His thumb moves once over the inside of my wrist. Just once. My pulse leaps into that stroke like it was waiting for it. He feels it. I feel him feel it.

“Keep going,” he says, voice low, like the wind might steal it if he’s careless.

I read the next letter out loud.

January 1

I’m sorry. I miss you. If I can’t have you, I promise to be useful. If I can’t be happy, I’ll be useful.

“Axel,” I whisper.

“I know.”

“Stop apologizing.”

“I’m trying.”

I reach for another. My tears drip on the page and bead there, perfect, ridiculous. I have the urge to apologize to the paper for ruining it.

March 5

I saw you at the grocery store. Not you—you know what I mean.

A girl with your walk. I was in front of the peaches like an idiot and I forgot how to breathe.

Guys at work keep telling me to let it go.

I told them the day a river stops finding the low ground is the day I’ll forget your last name.

I’m sorry I’m a cliché. I miss you. I bought the peaches anyway because they smelled like July and you used to bite them over the sink and laugh when juice ran down your wrist.

I laugh then.

He closes his eyes, relief breaking across his face like dawn. “God,” he says, half a prayer, half a curse.

A gust slides through the trees and brings the high cold of the ridge with it.

All at once I’m aware of the dark pushing closer to our little halo of light, and of his hand warming mine, and of the way the fire paints his profile in gold and shadow.

His lashes throw tiny bars on his cheek.

His mouth is set like he’s keeping himself off a cliff.

“Savannah,” he says, barely above a whisper. “If this hurts you, say the word.”

“It hurts,” I say. I squeeze his fingers until the tendons shift. “But it’s the right hurt.”

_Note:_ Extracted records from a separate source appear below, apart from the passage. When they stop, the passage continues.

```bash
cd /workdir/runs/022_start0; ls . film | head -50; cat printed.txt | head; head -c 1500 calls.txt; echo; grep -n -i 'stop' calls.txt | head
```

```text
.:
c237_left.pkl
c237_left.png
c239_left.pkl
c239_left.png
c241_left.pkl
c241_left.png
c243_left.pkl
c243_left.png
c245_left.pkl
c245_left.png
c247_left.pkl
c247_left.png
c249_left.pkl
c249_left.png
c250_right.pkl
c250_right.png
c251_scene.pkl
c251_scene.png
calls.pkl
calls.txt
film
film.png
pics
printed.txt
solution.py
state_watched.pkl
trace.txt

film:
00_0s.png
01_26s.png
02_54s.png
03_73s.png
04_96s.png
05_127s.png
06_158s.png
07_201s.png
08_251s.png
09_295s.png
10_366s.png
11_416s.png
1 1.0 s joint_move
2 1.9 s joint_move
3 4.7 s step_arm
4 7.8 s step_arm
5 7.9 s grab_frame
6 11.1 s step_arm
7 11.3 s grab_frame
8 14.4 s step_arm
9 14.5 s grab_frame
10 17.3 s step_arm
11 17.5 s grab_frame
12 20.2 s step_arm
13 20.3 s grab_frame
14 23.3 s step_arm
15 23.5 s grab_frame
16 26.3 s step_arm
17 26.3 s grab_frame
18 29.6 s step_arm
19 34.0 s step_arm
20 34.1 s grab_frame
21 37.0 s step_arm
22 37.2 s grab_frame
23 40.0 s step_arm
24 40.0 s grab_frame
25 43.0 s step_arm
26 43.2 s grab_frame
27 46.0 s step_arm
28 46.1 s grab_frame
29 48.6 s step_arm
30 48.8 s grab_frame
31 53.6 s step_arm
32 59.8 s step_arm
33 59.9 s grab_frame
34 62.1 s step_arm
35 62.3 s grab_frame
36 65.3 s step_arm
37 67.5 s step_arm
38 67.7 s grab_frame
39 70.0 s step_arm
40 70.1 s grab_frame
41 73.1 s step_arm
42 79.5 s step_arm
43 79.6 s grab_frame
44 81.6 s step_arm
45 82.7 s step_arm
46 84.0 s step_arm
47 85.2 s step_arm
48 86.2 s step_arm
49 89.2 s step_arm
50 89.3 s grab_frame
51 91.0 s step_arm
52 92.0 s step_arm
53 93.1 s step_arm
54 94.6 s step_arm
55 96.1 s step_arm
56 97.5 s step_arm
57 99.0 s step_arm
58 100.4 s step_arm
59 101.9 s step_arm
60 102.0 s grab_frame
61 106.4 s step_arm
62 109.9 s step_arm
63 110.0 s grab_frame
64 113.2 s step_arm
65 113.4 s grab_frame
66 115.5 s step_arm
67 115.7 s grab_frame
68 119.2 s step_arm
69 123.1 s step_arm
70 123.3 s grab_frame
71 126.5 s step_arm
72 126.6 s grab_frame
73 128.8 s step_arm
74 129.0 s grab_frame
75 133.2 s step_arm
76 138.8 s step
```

He nods without looking away from my face, like he knows this pain—this specific ache of finally touching the thing you’ve been circling.

I draw a deeper letter—the pages are many, the fold soft from being opened and closed a hundred times by hands that never mailed it. May 27. The first line steals whatever air the flames didn’t.

I love you. I love you, I love you, I love you.

I’ll write it until the pen dries, until the paper gives out, until the word stops spinning.

I’m sorry for the roof and the jump and the way the night smelled like ash and rain.

I’m not sorry for being the boy who looked at you and saw a life he wanted.

I miss you. I’m still that boy and it’s humiliating.

A tear breaks and runs into my mouth. Salt and smoke. I swallow it. The fire pops and sends up a burst of sparks that look like tiny planets escaping gravity.